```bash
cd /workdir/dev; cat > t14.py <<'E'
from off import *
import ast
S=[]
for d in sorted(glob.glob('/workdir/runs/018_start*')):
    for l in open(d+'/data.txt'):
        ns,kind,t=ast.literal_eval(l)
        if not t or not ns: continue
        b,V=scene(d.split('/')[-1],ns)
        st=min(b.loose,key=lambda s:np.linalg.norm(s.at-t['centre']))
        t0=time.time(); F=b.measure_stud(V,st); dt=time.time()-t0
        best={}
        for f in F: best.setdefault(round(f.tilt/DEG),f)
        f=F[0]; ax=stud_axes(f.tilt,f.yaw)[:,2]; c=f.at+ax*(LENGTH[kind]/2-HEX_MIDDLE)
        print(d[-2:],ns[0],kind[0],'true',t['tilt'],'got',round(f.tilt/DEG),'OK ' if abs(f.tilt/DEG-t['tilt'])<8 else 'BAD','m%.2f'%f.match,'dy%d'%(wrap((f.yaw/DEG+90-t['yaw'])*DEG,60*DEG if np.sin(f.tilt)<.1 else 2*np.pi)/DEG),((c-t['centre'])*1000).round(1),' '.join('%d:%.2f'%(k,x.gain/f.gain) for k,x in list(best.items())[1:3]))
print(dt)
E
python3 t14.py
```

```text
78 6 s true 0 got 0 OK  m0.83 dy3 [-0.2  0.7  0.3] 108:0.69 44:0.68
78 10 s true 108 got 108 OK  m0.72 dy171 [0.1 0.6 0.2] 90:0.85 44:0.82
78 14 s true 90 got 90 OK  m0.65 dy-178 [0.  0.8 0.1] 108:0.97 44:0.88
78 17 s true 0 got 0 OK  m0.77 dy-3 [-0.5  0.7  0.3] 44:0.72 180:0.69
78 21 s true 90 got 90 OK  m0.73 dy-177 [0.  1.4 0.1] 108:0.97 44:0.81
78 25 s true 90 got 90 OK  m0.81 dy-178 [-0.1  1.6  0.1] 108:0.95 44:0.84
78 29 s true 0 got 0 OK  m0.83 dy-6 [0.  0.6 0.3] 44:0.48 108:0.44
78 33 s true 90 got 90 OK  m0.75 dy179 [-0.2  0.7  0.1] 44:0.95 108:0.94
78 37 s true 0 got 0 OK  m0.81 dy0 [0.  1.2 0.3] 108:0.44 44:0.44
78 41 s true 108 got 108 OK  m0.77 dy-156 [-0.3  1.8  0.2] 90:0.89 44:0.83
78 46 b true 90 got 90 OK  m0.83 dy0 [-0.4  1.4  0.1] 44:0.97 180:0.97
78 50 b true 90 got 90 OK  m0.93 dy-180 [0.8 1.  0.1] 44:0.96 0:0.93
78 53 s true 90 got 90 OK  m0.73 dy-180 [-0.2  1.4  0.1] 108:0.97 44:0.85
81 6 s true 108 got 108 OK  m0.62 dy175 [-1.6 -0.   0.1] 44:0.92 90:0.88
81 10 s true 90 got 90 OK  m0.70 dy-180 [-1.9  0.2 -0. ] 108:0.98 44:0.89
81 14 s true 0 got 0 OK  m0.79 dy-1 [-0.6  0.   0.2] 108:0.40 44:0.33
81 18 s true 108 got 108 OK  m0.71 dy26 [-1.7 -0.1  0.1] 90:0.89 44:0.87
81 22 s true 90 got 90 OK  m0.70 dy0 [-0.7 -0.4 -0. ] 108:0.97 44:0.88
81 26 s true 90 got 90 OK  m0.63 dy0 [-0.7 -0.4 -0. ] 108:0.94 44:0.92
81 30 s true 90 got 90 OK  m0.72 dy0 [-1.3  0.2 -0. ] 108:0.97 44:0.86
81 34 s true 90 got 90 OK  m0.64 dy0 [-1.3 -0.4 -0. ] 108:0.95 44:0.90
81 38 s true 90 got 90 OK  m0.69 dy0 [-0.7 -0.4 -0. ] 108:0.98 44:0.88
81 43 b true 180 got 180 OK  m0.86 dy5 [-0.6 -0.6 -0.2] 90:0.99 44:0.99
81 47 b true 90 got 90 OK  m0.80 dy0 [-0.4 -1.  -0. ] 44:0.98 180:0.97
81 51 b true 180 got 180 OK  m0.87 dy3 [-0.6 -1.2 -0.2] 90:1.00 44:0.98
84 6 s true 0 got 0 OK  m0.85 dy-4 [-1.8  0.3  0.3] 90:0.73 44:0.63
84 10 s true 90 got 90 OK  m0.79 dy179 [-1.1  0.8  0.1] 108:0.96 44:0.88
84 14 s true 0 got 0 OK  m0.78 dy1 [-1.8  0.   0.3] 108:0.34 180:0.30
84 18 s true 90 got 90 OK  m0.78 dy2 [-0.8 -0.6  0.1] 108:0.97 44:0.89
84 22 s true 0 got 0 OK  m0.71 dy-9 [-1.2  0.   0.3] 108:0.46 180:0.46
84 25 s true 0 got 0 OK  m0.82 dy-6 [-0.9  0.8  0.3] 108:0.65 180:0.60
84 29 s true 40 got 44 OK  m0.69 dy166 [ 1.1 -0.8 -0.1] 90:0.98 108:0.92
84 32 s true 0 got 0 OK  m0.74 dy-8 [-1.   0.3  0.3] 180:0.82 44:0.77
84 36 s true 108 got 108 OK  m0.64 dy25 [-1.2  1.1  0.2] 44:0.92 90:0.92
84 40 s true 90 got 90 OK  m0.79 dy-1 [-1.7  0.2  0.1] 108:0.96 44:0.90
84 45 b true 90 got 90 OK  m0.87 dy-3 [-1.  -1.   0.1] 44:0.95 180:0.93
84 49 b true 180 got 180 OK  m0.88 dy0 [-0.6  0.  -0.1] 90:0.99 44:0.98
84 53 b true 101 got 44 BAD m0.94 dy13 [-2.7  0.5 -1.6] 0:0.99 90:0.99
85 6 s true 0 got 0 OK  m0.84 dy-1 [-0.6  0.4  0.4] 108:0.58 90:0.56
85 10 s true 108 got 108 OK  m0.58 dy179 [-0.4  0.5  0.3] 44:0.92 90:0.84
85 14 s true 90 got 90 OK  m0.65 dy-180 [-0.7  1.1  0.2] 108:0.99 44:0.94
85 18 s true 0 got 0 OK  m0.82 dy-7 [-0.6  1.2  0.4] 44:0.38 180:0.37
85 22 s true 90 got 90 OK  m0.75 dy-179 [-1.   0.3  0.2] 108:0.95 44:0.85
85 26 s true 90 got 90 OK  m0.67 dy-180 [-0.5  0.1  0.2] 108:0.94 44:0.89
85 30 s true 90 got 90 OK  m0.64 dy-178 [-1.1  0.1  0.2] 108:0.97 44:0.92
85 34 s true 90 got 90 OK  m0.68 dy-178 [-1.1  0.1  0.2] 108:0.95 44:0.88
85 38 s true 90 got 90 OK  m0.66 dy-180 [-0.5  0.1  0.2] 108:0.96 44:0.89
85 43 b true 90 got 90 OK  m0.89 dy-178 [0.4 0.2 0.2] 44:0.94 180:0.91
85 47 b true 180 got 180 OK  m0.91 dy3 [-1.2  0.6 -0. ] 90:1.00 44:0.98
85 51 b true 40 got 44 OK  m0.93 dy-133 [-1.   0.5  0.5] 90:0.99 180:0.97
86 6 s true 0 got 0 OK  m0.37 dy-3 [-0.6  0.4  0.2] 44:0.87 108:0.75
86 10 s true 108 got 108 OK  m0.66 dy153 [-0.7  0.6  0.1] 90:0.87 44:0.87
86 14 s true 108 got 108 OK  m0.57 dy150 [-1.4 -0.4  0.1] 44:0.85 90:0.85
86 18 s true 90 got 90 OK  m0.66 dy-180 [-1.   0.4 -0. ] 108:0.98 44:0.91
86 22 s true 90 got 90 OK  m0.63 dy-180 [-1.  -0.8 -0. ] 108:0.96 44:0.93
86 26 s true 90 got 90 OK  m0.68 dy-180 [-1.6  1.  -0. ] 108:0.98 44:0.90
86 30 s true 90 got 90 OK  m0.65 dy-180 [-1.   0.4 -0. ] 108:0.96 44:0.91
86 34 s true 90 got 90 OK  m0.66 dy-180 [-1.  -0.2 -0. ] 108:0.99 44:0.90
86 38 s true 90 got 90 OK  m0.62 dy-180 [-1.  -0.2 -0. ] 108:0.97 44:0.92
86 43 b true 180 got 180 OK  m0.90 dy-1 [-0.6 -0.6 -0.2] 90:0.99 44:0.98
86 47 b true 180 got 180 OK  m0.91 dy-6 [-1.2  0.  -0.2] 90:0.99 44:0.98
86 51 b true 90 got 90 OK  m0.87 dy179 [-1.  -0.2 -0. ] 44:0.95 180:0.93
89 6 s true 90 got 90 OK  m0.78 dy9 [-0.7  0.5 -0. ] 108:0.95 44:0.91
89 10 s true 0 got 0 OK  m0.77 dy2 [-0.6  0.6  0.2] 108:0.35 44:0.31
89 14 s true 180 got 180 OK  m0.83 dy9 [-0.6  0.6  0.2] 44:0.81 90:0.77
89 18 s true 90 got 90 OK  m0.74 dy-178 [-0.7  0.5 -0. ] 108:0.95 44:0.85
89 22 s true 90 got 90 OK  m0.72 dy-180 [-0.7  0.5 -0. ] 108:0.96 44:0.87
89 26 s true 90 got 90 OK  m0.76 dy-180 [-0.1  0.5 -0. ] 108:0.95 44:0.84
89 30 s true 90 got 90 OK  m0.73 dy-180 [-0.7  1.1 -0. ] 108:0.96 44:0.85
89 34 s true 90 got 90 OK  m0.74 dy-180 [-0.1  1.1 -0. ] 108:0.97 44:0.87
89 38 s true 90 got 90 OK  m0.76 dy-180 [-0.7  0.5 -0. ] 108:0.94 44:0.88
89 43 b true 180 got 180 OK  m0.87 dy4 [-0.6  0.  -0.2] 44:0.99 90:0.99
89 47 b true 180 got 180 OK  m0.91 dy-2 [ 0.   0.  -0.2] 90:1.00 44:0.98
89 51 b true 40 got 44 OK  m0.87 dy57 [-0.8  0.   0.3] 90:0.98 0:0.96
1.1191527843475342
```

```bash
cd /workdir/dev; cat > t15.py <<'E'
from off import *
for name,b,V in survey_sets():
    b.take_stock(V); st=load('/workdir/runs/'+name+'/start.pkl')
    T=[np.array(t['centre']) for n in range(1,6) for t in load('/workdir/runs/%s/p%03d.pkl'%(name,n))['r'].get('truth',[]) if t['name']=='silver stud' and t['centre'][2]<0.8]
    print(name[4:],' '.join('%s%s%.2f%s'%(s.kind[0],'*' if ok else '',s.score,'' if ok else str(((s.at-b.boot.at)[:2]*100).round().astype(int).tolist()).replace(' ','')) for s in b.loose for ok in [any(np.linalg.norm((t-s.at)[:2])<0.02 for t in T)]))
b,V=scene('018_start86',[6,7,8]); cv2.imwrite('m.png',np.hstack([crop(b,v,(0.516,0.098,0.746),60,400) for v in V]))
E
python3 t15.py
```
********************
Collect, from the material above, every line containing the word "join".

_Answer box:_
        print(d[-2:],ns[0],kind[0],'true',t['tilt'],'got',round(f.tilt/DEG),'OK ' if abs(f.tilt/DEG-t['tilt'])<8 else 'BAD','m%.2f'%f.match,'dy%d'%(wrap((f.yaw/DEG+90-t['yaw'])*DEG,60*DEG if np.sin(f.tilt)<.1 else 2*np.pi)/DEG),((c-t['centre'])*1000).round(1),' '.join('%d:%.2f'%(k,x.gain/f.gain) for k,x in list(best.items())[1:3]))
    print(name[4:],' '.join('%s%s%.2f%s'%(s.kind[0],'*' if ok else '',s.score,'' if ok else str(((s.at-b.boot.at)[:2]*100).round().astype(int).tolist()).replace(' ','')) for s in b.loose for ok in [any(np.linalg.norm((t-s.at)[:2])<0.02 for t in T)]))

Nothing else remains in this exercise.